Derek, does the management of your company share your passion for the unexpected and serendipity (by the way: this keeps me going as well)? Or would it much rather make everybody believe that drug discovery is totaly predictable, plannable and under control (a phenomenon which I am sure is most common in a lot of pharma companies)? I sometimes miss the commitment to scientific crazyness in a world of project managers, deadlines and bureaucrats...
Permalink to Comment8. RKN on July 17, 2006 8:30 AM writes...
Just a point: bafflement at outcome is not unique to pharmaceutical research or even research in general. There are a number of professional fields where the results of your work might keep you satisfyingly stymied.

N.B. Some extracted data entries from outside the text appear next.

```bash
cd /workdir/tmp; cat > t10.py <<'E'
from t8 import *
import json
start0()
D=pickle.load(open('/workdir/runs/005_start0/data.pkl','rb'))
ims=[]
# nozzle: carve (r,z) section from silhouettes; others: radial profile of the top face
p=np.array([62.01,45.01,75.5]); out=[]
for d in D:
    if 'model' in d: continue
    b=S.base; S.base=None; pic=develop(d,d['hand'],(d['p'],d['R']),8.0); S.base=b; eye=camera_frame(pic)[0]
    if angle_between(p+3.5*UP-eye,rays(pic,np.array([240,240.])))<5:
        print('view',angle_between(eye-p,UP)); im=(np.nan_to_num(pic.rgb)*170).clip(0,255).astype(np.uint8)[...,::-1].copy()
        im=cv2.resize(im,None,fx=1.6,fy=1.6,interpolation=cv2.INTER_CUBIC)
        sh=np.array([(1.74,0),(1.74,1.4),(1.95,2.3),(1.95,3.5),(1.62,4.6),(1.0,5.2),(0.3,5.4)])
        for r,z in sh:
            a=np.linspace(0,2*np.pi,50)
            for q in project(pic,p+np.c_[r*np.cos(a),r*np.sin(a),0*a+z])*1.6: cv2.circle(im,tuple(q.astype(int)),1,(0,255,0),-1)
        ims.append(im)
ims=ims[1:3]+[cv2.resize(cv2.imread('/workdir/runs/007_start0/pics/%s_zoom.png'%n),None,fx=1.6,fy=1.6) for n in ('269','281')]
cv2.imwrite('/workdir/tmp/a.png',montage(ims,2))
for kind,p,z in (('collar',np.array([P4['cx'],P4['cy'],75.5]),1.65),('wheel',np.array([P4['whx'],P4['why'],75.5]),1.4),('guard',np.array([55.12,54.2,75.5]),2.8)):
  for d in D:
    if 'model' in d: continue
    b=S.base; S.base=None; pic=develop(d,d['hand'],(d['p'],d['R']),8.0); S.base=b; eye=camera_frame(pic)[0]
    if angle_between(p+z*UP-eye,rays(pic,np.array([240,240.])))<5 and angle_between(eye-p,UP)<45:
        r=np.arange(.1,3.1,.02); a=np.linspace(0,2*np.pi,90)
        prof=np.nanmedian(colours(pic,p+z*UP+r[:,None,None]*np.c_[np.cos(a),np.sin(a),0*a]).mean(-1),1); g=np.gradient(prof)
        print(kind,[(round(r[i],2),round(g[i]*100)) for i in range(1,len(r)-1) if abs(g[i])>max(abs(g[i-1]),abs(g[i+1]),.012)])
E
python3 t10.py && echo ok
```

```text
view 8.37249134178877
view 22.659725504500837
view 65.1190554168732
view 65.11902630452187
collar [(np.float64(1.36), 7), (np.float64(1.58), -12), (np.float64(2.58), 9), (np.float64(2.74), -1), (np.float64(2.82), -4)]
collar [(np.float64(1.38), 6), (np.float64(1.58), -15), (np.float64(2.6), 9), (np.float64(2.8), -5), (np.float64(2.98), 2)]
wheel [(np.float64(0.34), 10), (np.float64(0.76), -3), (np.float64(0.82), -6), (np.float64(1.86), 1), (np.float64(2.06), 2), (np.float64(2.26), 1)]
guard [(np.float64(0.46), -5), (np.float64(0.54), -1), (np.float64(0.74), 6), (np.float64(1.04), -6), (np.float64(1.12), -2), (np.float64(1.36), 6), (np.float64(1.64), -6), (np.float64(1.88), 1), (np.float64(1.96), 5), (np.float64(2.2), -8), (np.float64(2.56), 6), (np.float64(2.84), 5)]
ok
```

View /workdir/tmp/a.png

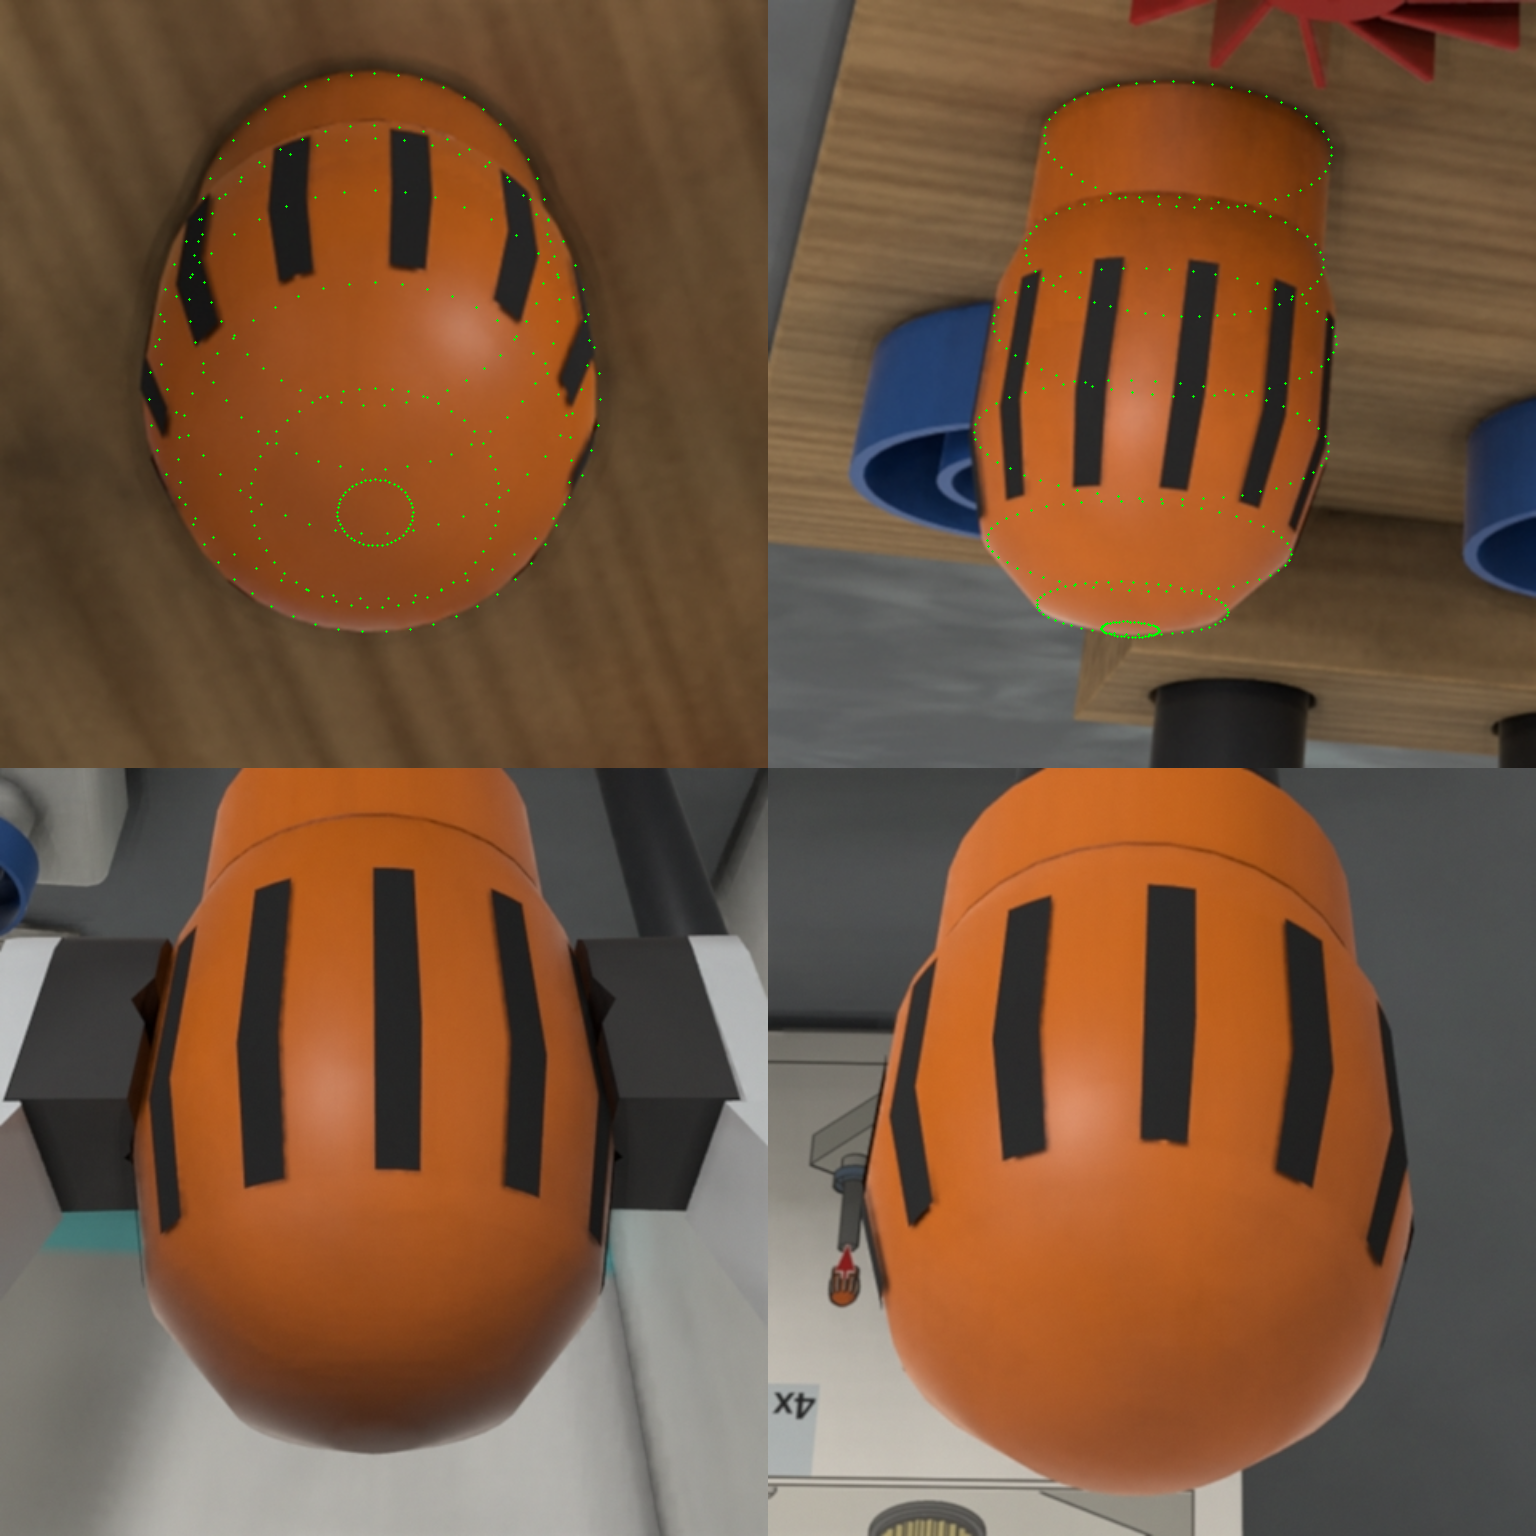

Permalink to Comment9. John Johnson on July 17, 2006 10:44 AM writes...
Grubbs,
It's my guess that the management of the Wonder Drug Factory will file this under "risk management" and assume that the average over all the individual events will result in something profitable.
Permalink to Comment10. chemdork123 on July 17, 2006 11:47 AM writes...
"The most exciting phrase to hear in science, the one that heralds new discoveries, is not 'Eureka! I found it!,' but rather 'hmmm... that's funny...'" - Issac Asimov
SSOD, I think that might be the quote you were referring to. I don't remember where I got that from, but I definitely agree.
Permalink to Comment11. Pharmachick on July 18, 2006 9:59 PM writes...
Where Pharm meets Tox - I love it.
I like to think of myself as DM/PK but 1/2 the scientists I know think I'm a toxicologist errmm...EC50 yes, therapeutic index check, NOAEL ????
In terms of "hmmm, thats funny" ha ha: try allosteric co-operativity in enzyme action or trying to build a predictive PBPK model, or even, dare I say it; something as "simple" as allosteric scaling (ummm anyone up for a 2/3 or 3/4 argument?)
Nope, we have no idea what we're doing but it sure is cool when it works.
Permalink to Comment12. Pharmachick on July 18, 2006 10:04 PM writes...
Errm thats alloMETRIC scaling - time to go home!